Toulouse: Der europäische Aktionstag war ein richtiger Erfolg und markiert zudem eine kleine "Wende". In Toulouse waren 7000 Menschen auf den Beinen. Der Ton der Demonstration richtete sich entschieden gegen die Aktionäre. Die Atmosphäre war dynamisch und es waren auch Arbeiter aus England, Spanien und Frankreich da. Die deutschen Arbeiter riefen: "Toulouse, Hamburg, Solidarität!" Das war keine Demonstration mehr wie noch die vom 6.März. Man muss trotzdem anmerken, dass die Gewerkschaften diese Demonstration zwei Stunden nach Arbeitsschluss durchgeführt haben.

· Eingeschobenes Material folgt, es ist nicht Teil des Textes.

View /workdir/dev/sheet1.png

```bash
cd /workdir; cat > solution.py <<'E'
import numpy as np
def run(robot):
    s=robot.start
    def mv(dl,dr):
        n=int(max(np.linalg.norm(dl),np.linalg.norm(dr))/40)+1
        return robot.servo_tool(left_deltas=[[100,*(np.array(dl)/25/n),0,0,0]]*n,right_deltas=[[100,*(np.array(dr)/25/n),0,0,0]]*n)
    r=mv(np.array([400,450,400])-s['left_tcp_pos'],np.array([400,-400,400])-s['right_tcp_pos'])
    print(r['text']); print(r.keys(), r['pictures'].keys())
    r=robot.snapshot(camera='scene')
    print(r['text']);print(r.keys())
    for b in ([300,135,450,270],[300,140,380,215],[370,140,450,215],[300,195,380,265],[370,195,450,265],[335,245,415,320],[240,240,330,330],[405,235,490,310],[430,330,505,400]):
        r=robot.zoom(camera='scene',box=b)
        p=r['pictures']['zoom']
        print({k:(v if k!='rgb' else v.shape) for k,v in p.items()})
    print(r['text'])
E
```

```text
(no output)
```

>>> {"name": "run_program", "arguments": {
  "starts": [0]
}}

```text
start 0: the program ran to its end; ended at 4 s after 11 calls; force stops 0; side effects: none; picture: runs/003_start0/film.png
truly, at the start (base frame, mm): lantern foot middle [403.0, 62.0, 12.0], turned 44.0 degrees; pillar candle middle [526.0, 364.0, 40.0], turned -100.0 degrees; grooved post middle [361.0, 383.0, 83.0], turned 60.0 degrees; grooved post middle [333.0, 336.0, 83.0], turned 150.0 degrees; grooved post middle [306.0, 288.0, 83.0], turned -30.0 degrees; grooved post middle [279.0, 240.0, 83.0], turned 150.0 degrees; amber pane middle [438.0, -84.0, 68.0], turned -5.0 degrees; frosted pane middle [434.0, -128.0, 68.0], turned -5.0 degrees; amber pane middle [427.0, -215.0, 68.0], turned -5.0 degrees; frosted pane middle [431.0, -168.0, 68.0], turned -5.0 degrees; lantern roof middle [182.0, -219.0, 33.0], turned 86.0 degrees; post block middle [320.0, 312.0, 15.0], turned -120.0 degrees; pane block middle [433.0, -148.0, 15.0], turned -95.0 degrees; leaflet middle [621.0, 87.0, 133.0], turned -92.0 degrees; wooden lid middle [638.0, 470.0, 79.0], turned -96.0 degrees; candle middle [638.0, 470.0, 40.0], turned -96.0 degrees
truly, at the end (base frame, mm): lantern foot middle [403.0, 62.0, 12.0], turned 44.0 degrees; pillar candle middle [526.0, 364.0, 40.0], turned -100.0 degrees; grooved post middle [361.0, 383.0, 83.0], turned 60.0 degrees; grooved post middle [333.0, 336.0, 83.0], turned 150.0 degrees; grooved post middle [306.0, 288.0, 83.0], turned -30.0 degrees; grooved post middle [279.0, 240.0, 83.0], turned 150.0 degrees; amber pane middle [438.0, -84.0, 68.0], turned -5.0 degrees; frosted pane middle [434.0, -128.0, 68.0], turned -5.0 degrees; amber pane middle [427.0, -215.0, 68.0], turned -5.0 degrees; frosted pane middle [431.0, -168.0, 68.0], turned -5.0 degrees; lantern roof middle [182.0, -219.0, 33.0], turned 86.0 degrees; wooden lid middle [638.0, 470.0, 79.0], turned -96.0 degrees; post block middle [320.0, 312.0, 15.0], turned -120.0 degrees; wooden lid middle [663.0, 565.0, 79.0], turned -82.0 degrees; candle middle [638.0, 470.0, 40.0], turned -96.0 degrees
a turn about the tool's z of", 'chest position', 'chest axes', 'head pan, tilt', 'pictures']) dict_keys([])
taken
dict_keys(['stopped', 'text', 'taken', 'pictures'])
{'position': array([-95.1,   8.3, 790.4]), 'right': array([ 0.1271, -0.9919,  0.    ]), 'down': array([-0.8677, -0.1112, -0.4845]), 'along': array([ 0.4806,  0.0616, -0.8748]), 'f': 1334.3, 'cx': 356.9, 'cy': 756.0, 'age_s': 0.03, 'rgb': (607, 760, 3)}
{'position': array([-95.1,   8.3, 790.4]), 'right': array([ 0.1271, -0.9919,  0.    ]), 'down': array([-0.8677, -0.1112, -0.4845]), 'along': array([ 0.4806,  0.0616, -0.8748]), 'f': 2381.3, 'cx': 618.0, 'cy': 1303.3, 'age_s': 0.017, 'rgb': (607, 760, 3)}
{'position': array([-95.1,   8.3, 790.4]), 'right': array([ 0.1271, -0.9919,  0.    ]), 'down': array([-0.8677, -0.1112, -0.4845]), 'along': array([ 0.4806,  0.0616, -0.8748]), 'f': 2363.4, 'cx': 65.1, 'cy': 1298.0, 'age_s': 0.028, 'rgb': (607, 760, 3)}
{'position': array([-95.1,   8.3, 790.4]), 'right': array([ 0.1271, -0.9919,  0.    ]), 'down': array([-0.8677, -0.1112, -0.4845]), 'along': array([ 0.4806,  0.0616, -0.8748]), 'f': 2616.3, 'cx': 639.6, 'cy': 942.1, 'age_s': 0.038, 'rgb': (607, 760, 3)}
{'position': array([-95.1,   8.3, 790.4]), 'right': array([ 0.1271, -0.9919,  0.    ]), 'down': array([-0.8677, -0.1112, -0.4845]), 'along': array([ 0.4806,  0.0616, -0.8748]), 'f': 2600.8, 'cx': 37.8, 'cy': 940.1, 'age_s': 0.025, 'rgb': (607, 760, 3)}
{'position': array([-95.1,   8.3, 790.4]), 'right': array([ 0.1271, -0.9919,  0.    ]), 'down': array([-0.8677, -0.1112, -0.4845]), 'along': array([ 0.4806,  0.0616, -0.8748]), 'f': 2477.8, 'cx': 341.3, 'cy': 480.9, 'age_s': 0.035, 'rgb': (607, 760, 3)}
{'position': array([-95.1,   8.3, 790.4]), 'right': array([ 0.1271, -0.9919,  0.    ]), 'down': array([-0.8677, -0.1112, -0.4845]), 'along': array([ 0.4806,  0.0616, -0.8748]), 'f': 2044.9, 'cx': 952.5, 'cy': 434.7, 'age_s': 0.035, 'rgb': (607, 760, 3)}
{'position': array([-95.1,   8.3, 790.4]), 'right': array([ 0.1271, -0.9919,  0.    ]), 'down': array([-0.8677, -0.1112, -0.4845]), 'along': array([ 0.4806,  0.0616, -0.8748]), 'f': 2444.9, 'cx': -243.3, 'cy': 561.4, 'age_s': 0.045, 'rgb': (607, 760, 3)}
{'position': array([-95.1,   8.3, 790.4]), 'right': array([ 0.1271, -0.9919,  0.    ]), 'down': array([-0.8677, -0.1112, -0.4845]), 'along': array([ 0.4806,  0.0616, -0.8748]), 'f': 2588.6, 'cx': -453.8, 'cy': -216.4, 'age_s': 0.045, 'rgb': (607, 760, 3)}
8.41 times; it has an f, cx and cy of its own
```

Hamburg: Der 16.3. war ein guter Auftakt — hier in Hamburg haben sich über 20000 Menschen aus dem norddeutschen Raum beteiligt, aber gerade die europäische Zusammenarbeit muss noch erheblich verbessert werden. Es wäre ein gutes Signal bewesen, wenn in Hamburg auch ein Gewerkschafter aus Frankreich gesprochen hätte und umgekehrt. Es war jedoch schon ein Erfolg, dass in Toulouse unsere deutschen Kollegen (etwa 1000 erledigen dort zur Zeit Restarbeiten am deutschen Bauanteil) zum ersten Mal gemeinsam mit ihren französischen Kollegen demonstriert haben.
Jetzt wird es Verhandlungen zwischen dem europäischen Betriebsrat und dem Management geben. Die IGM ist dabei, ein Gegenkonzept zu entwickeln. Erst wenn konkrete Maßnahmen auf dem Tisch liegen, werden weitere Arbeitskampfschritte geplant.

Vor 30 Jahren gab es mit den Arbeitskreisen über "Alternative Produktion" eine Debatte um Rüstungskonversion und Produktdiversifizierung. Spielen diese Fragen gerade auch angesichts der Klimakatastrophe heute in den Betrieben eine Rolle?

Toulouse: Ich weiß nichts über die Ereignisse in England, auf die du Bezug nimmst. In Frankreich kämpfen wir für die Wiederverstaatlichung von Airbus unter der Leitung der Angestellten und ohne Entschädigung der Aktionäre, die sich auf unserem Rücken bereichert haben. Airbus wurde 1998/99 von der "linken" Regierung Jospin (PS) privatisiert. Die Kandidatin der PS, Segolène Royal, hat sich jetzt dafür ausgesprochen, dass die gewählten Regionalräte Kapital in Airbus schießen, ein bisschen wie es die deutschen Bundesländer tun wollen. Das bedeutet aber nichts anderes als dass private Aktionäre mit öffentlichen Geldern finanziert werden.
In Frankreich versuchen wir, Forderungen populär zu machen wie: Verbot der Entlassungen; Einstellung der öffentlichen Subventionen, Öffnung der Bücher, Wiederverstaatlichung von Airbus unter der Kontrolle der Angestellten und der Bevölkerung.
Hamburg: Nein, die Arbeitskreise haben sich in den vergangenen Jahren stark auf Internetveröffentlichungen und persönliche Kontakte innerhalb der IGM reduziert. Wir glauben aber, dass es hierzu einen neuen Anlauf geben muss. Viele Kollegen, auch unpolitisierte, fragen sich wie es politisch, gesellschaftlich unter einer "Klimakatastrophe" weitergehen mag. Und diese Menschheitsfragen sind auch immer politische Fragen. Da sollten wir anknüpfen. Wir müssen uns als politische Aktive auch selber fragen, ob der Rahmen, in dem wir agieren (IG Metall, betriebliche Organisierung usw.) noch stimmt.